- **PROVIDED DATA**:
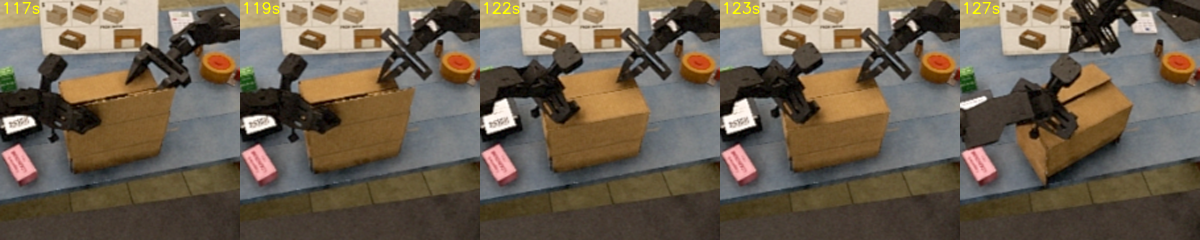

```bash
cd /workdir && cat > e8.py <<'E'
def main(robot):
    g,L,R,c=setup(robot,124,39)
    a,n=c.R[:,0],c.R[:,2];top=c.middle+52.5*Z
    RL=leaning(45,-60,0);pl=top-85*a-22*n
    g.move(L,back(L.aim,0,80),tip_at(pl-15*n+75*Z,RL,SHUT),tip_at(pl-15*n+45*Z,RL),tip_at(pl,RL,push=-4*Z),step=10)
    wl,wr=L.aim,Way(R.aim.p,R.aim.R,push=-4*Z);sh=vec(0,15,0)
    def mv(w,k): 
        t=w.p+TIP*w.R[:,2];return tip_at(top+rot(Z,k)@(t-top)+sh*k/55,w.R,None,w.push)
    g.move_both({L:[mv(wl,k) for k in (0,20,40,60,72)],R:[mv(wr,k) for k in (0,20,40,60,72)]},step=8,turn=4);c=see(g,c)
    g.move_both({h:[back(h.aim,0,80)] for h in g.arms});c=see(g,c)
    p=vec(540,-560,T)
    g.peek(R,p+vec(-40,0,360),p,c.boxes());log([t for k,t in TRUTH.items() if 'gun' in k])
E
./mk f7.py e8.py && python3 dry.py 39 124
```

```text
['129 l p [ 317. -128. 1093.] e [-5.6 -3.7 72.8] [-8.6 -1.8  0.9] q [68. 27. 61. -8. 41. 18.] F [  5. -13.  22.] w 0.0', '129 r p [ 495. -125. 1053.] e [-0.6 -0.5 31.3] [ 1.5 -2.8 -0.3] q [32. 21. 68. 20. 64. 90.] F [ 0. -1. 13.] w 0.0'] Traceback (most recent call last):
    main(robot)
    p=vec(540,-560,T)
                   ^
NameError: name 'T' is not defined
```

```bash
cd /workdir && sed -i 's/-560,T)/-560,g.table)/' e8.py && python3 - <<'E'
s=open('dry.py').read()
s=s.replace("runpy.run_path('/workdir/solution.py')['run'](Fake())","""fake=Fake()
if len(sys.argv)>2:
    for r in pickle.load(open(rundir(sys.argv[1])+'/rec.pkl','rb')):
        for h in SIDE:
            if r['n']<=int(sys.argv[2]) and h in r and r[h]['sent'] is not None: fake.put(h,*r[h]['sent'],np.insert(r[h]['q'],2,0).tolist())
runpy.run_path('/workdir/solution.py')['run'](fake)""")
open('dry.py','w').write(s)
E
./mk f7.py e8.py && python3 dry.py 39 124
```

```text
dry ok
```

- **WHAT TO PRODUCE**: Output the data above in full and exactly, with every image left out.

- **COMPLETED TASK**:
```bash
cd /workdir && cat > e8.py <<'E'
def main(robot):
    g,L,R,c=setup(robot,124,39)
    a,n=c.R[:,0],c.R[:,2];top=c.middle+52.5*Z
    RL=leaning(45,-60,0);pl=top-85*a-22*n
    g.move(L,back(L.aim,0,80),tip_at(pl-15*n+75*Z,RL,SHUT),tip_at(pl-15*n+45*Z,RL),tip_at(pl,RL,push=-4*Z),step=10)
    wl,wr=L.aim,Way(R.aim.p,R.aim.R,push=-4*Z);sh=vec(0,15,0)
    def mv(w,k): 
        t=w.p+TIP*w.R[:,2];return tip_at(top+rot(Z,k)@(t-top)+sh*k/55,w.R,None,w.push)
    g.move_both({L:[mv(wl,k) for k in (0,20,40,60,72)],R:[mv(wr,k) for k in (0,20,40,60,72)]},step=8,turn=4);c=see(g,c)
    g.move_both({h:[back(h.aim,0,80)] for h in g.arms});c=see(g,c)
    p=vec(540,-560,T)
    g.peek(R,p+vec(-40,0,360),p,c.boxes());log([t for k,t in TRUTH.items() if 'gun' in k])
E
./mk f7.py e8.py && python3 dry.py 39 124
```

```text
['129 l p [ 317. -128. 1093.] e [-5.6 -3.7 72.8] [-8.6 -1.8  0.9] q [68. 27. 61. -8. 41. 18.] F [  5. -13.  22.] w 0.0', '129 r p [ 495. -125. 1053.] e [-0.6 -0.5 31.3] [ 1.5 -2.8 -0.3] q [32. 21. 68. 20. 64. 90.] F [ 0. -1. 13.] w 0.0'] Traceback (most recent call last):
    main(robot)
    p=vec(540,-560,T)
                   ^
NameError: name 'T' is not defined
```

```bash
cd /workdir && sed -i 's/-560,T)/-560,g.table)/' e8.py && python3 - <<'E'
s=open('dry.py').read()
s=s.replace("runpy.run_path('/workdir/solution.py')['run'](Fake())","""fake=Fake()
if len(sys.argv)>2:
    for r in pickle.load(open(rundir(sys.argv[1])+'/rec.pkl','rb')):
        for h in SIDE:
            if r['n']<=int(sys.argv[2]) and h in r and r[h]['sent'] is not None: fake.put(h,*r[h]['sent'],np.insert(r[h]['q'],2,0).tolist())
runpy.run_path('/workdir/solution.py')['run'](fake)""")
open('dry.py','w').write(s)
E
./mk f7.py e8.py && python3 dry.py 39 124
```

```text
dry ok
```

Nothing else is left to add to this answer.